Photo credit: David Kirouac-Imagn Images

The Vancouver Canucks fired head coach Adam Foote this week, and the search to replace him has GM Ryan Johnson staring at a complicated subplot involving Manny Malhotra.

The hook isn't just the resume. It's the draft.

Malhotra's son Caleb sits as the near-consensus third overall pick in the 2026 NHL Draft, the exact slot Vancouver owns after a 25-49-8 season that left them 32nd in the league.

That kind of finish doesn't happen by accident. The Canucks posted a -100 goal differential, surrendered 316 goals against, and went 9-27-5 at Rogers Arena. Brutal in every direction.

So now Johnson has two decisions sitting on the same desk. Hire the dad. Draft the son. Or split them.

Johnson addressed the optics directly this week, saying he wouldn't let the family tie influence the call either way. "There will be no sacrifice because of a father-son relationship," the GM said.

Caleb Malhotra adds new pressure to Vancouver's third overall pick

Manny's pitch is genuine. He guided the Abbotsford Canucks to a Calder Cup in 2025 and has built a reputation inside the org for connecting with young players still finding their footing as pros.

For a rebuild this deep, that profile fits. The Canucks are bleeding goals against at 3.9 per game and finished 4-6-0 over their final 10. They need a voice the kids will actually listen to.
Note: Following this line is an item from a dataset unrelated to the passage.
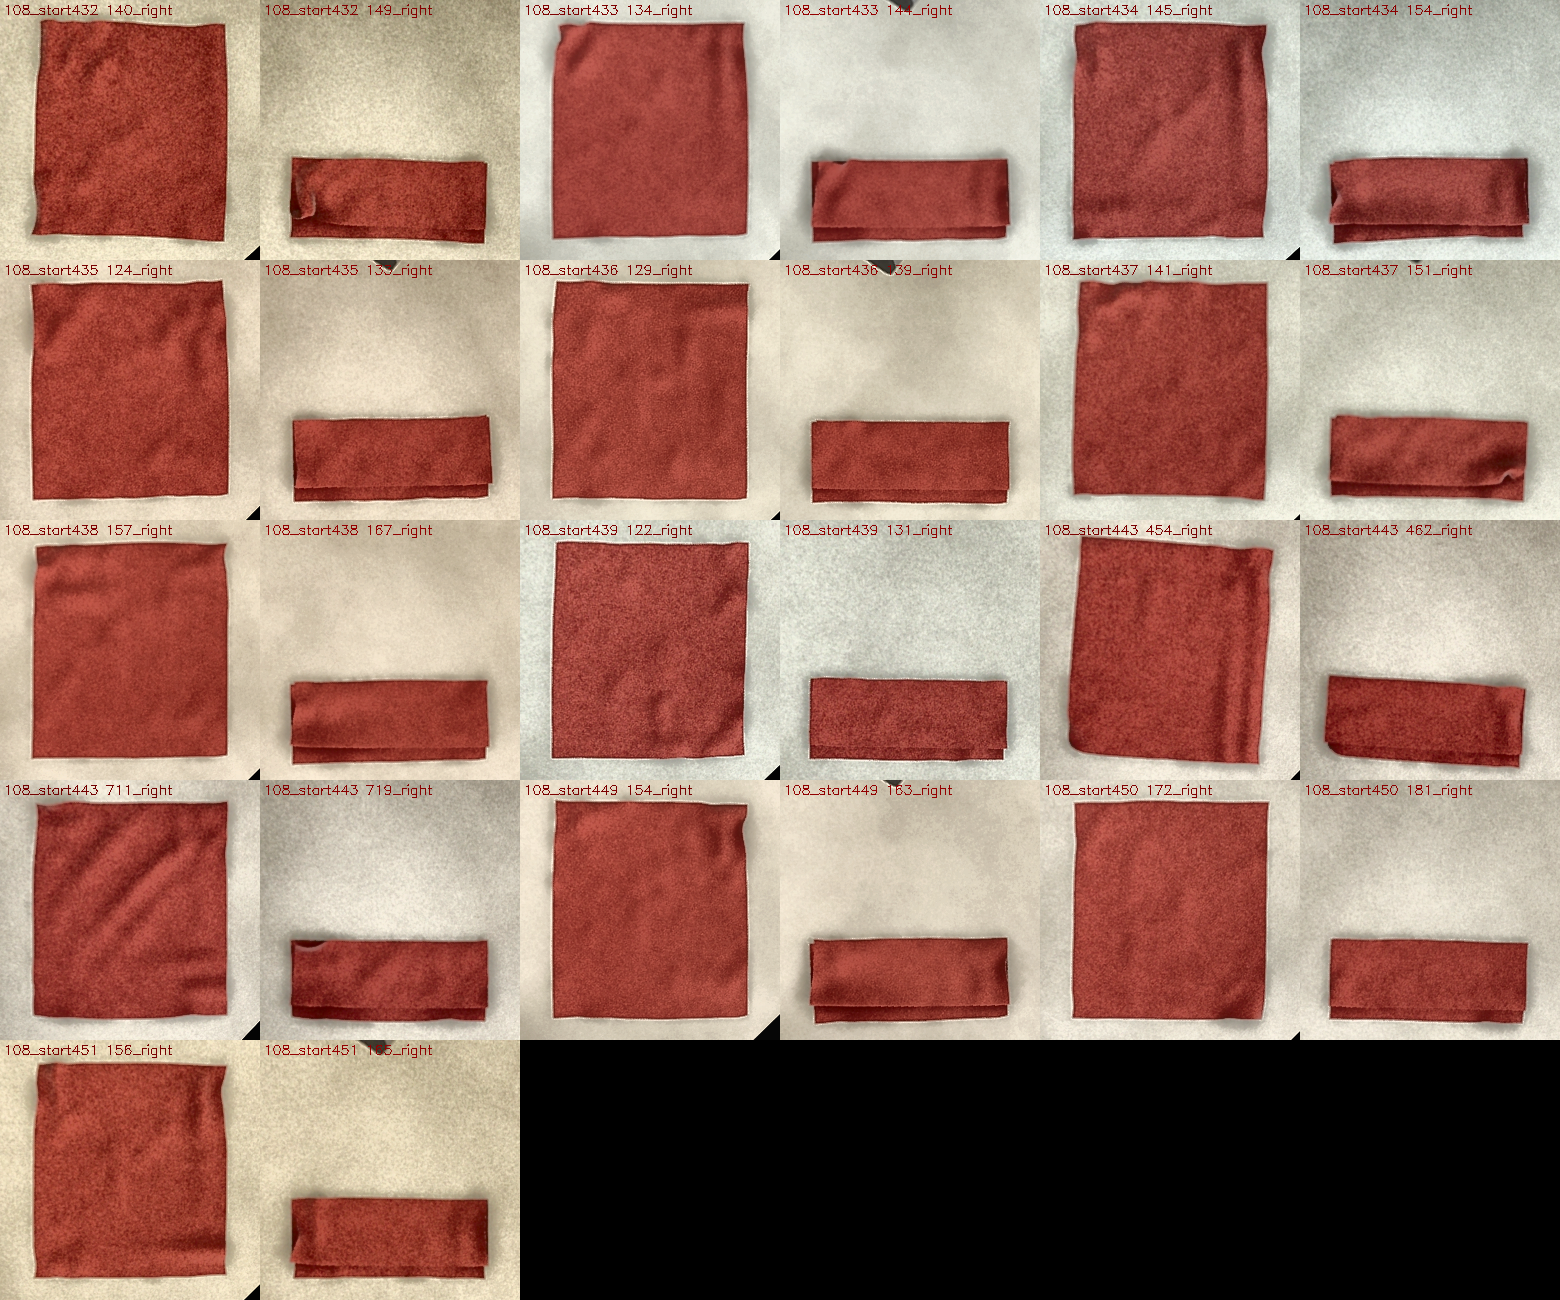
Caleb, meanwhile, is a six-foot-two centre committed to Boston University next season. His two-way game and centre-ice value scream Canucks need, even if some scouts wonder about his offensive ceiling at the very top of the draft.

And that's the editorial fork in the road. Picking a coach's son third overall is one of the most scrutinized things a front office can do in hockey. Doing it while hiring the father at the same time? That's a story that follows everyone into training camp.

Could Johnson really sell that room on accountability when the head coach is grading his own kid's shifts? Fair question. The answer doesn't exist yet.

The runway helps. Caleb heading to the NCAA delays the awkward overlap, but it doesn't erase it. Eventually he turns pro, and eventually someone writes his name on a lineup card.

Vancouver has earned the right to pick third by losing 49 games. What they do with that pick, and who's behind the bench when the kid arrives, may define the next five years of this rebuild.

The Malhotra question isn't going away. Johnson now has to answer it twice.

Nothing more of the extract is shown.